In the present paper we give a detailed description of the framework features, the numerical models available, and the implementation of the code. The possibility of coupling the OpenSMOKE++ functionality with existing numerical codes is discussed. The computational performances of the framework are presented, and the capabilities of OpenSMOKE++ in terms of integration of stiff ODE systems are discussed and analyzed with special emphasis. Some examples demonstrating the ability of the OpenSMOKE++ framework to successfully manage large kinetic mechanisms are eventually presented.
Program title: OpenSMOKE++
Catalogue identifier: AEVY_v1_0
Program summary URL:http://cpc.cs.qub.ac.uk/summaries/AEVY_v1_0.html
Program obtainable from: CPC Program Library, Queen’s University, Belfast, N. Ireland
Licensing provisions: GNU General Public License, version 3
No. of lines in distributed program, including test data, etc.: 146353
No. of bytes in distributed program, including test data, etc.: 4890534
Distribution format: tar.gz
Programming language: C++.
Computer: Any computer that can run a C++ Compiler.
Operating system: Tested on Microsoft Windows 7, Ubuntu 14.4.
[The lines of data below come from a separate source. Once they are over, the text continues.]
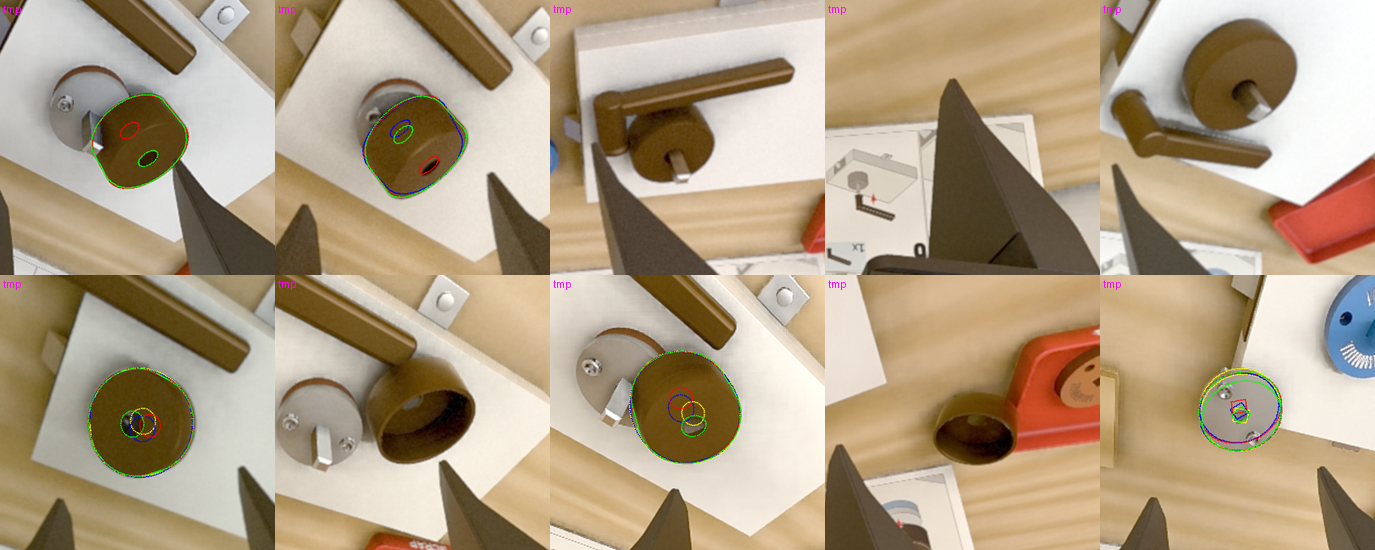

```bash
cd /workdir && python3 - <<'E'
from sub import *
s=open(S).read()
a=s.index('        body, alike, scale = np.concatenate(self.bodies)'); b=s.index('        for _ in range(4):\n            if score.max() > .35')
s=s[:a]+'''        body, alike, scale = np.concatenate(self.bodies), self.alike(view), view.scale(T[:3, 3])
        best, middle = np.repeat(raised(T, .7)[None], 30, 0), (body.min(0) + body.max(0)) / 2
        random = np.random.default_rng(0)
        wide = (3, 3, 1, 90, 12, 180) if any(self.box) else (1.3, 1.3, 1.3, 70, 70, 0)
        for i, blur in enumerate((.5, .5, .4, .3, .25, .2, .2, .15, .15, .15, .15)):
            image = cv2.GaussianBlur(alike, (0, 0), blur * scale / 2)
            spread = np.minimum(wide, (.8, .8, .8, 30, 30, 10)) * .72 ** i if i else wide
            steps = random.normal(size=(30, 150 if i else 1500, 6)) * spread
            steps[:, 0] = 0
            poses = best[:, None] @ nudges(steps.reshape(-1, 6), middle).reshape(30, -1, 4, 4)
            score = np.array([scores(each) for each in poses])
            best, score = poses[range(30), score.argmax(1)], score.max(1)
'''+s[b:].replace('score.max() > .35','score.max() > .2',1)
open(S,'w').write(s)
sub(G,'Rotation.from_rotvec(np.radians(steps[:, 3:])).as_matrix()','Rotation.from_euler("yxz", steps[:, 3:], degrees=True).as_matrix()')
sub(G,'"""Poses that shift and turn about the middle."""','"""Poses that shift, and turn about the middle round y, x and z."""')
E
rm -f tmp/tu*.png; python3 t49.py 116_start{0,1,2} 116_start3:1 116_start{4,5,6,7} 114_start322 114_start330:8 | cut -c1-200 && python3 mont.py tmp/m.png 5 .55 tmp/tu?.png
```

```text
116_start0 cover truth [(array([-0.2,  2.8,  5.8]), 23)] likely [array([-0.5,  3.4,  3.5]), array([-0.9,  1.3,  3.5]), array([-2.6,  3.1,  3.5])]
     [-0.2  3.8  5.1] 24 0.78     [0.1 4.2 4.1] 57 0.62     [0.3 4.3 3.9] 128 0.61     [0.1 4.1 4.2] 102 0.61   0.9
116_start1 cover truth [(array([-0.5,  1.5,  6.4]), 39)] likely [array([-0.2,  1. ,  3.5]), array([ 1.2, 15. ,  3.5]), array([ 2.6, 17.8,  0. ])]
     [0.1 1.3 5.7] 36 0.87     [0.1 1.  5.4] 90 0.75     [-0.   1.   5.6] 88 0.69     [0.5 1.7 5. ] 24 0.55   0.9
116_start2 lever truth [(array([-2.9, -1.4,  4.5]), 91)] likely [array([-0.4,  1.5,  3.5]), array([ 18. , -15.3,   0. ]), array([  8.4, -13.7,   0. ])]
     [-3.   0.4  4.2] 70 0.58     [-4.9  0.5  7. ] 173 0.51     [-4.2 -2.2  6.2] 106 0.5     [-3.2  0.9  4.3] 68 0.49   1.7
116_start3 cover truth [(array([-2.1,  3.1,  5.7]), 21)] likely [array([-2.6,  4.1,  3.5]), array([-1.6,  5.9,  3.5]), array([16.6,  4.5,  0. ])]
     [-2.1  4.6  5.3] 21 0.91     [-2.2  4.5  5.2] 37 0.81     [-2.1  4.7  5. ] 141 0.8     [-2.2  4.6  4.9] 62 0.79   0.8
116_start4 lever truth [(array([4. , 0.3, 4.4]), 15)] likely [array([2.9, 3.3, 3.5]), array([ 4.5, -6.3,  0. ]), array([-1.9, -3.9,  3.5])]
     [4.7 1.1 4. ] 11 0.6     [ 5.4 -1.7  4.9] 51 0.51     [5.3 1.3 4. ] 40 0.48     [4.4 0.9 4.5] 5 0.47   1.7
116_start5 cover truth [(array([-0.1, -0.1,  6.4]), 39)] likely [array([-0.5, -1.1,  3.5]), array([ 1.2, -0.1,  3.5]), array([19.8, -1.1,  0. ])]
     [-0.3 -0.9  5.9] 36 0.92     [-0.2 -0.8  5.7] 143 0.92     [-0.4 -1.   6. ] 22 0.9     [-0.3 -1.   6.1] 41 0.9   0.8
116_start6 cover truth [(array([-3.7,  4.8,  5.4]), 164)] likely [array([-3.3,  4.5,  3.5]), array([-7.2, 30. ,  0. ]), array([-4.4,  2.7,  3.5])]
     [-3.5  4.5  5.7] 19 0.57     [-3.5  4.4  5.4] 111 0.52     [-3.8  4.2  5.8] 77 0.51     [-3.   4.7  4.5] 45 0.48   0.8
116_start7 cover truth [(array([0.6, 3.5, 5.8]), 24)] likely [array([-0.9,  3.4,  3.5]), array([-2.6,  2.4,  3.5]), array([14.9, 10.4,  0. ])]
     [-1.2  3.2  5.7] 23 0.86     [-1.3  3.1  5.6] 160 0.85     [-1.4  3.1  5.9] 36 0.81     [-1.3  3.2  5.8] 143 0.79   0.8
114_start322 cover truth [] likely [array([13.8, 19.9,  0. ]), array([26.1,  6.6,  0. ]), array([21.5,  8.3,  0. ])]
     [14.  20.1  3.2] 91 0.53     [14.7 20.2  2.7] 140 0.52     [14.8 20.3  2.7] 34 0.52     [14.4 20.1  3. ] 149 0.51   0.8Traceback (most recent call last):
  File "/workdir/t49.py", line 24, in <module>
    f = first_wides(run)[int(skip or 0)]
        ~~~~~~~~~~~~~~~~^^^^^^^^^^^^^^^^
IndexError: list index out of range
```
RAM: From a few Mb to several Gb depending on the size of the system being simulated.
Classification: 22.
External routines: Eigen, Boost C++ Libraries, RapidXML
Nature of problem: Evolution of reacting gas mixtures with detailed description of thermodynamic, kinetic and transport data.
Solution method: Stiff systems of Ordinary differential Equations, whose solution is obtained using methods based on the Backward Differentiation Formulas (BDF) (LU factorization of dense matrices is required).
Additional comments: The code was specifically conceived for managing homogeneous, reacting mixtures including thousands of species and reactions.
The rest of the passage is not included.